Coniella

Scientific classification
- Kingdom: Fungi
- Division: Ascomycota
- Class: Sordariomycetes
- Order: Diaporthales
- Family: Schizoparmeaceae
- Genus: Coniella Höhnel, 1918
- Species: Coniella australiensis; Coniella castaneicola; Coniella citri; Coniella clypeata; Coniella costae; Coniella cupressacearum; Coniella delicata; Coniella diplodiella; Coniella duckerae; Coniella eucalypti; Coniella eucalypticola; Coniella fragariae; Coniella fusiformis; Coniella genistae; Coniella granati; Coniella macrospora; Coniella miniata; Coniella minima; Coniella musaiaensis; Coniella musaiensis; Coniella oryzae; Coniella petrakii; Coniella petrakioidea; Coniella populina; Coniella pulchella; Coniella simba; Coniella terminaliae;

= Coniella =

Genus of fungi

Coniella is a fungus genus in the family Schizoparmeaceae (or Schizoparmaceae), which contains 65 species recorded in the database Mycobank. This genus Coniella are reported as a typical plant pathogenic fungi for grape, eucalyptus and several plant. It mainly found in Europe, Asian, also South Africa. less report in American, only one paper published new spaces founded.

The first fungus belonging to Coniella genus was Coniella pulchella, established by Von Hoehnel in 1918. (Von H.hnel 1918) Alvarez, regarded genera Pilidiella and Schizoparme together with Coniella as synonyms. (Alvarez, Groenewald et al. 2016) As typical plant pathogenic fungi and due to globalization, Coniella occur worldwide as plant pathogens. Coniella vitis and Coniella diplodiella are two common pathogens that cause white rot disease in grapevines. Coniella granati induces crown rot and fruit rot in pomegranates in Central Asia. In northern Australia, several species of Coniella have been reported to cause foliage blight on eucalyptus trees.
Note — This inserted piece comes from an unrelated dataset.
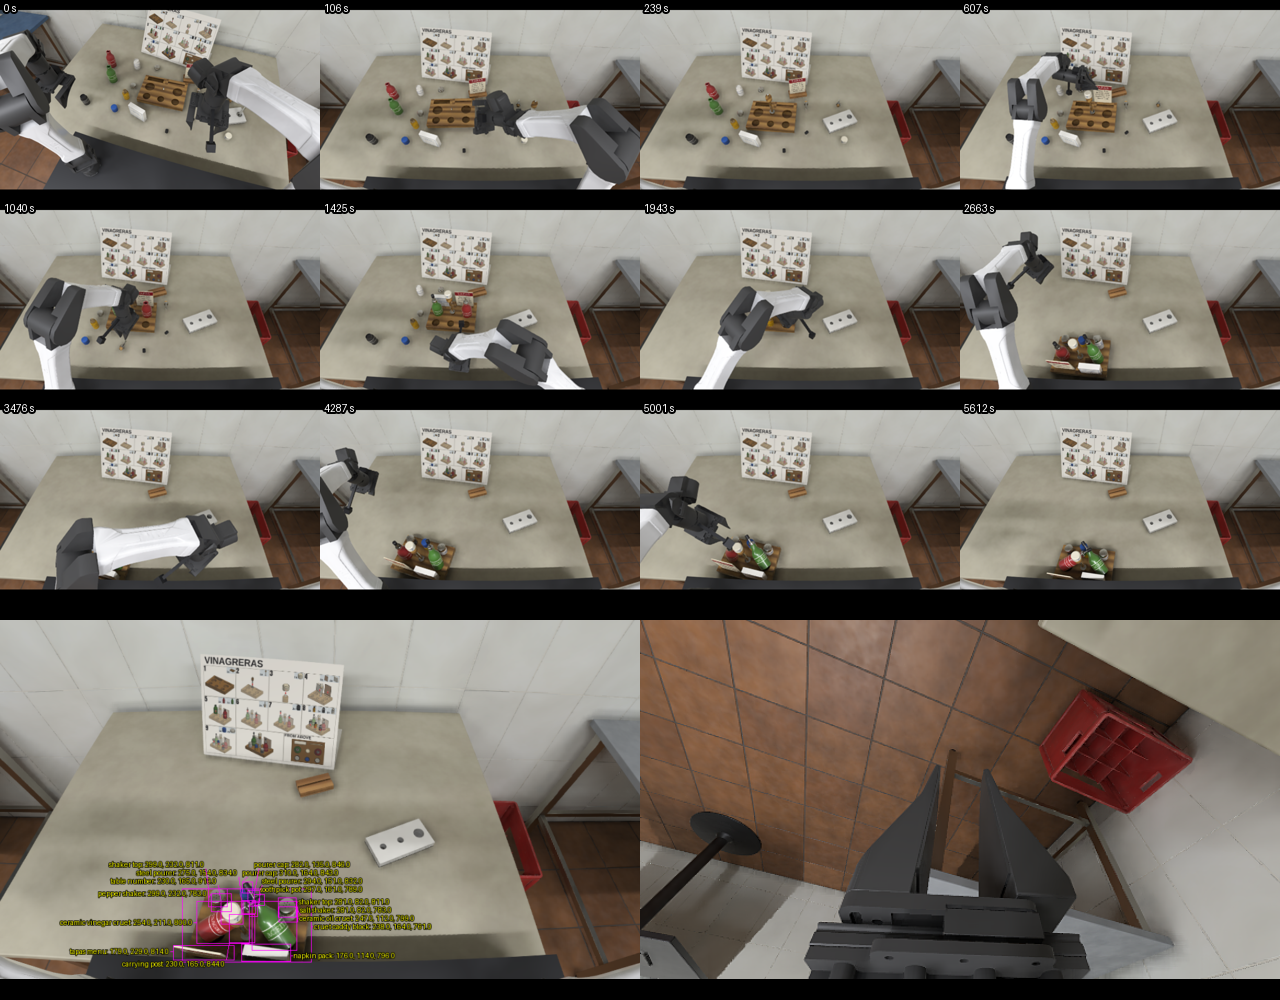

Several Coniella fungi from South Africa are harmful for grapevine cultivation. In 2015, Coniella fragariae was reported as the causal agent for strawberry crown rot in Latvia. Fewer reports about Coniella come from north and south America, but Coniella lustricola was isolated as a new species from submerged detritus in Black Moshannon State Park in Pennsylvania, USA. Considerable research on this genus of fungi has been published in the field of agriculture and biology but there are far few reports about the secondary metabolites of Coniella. In the chemical constitution study, two paper reported azaphilone are the main metabolites.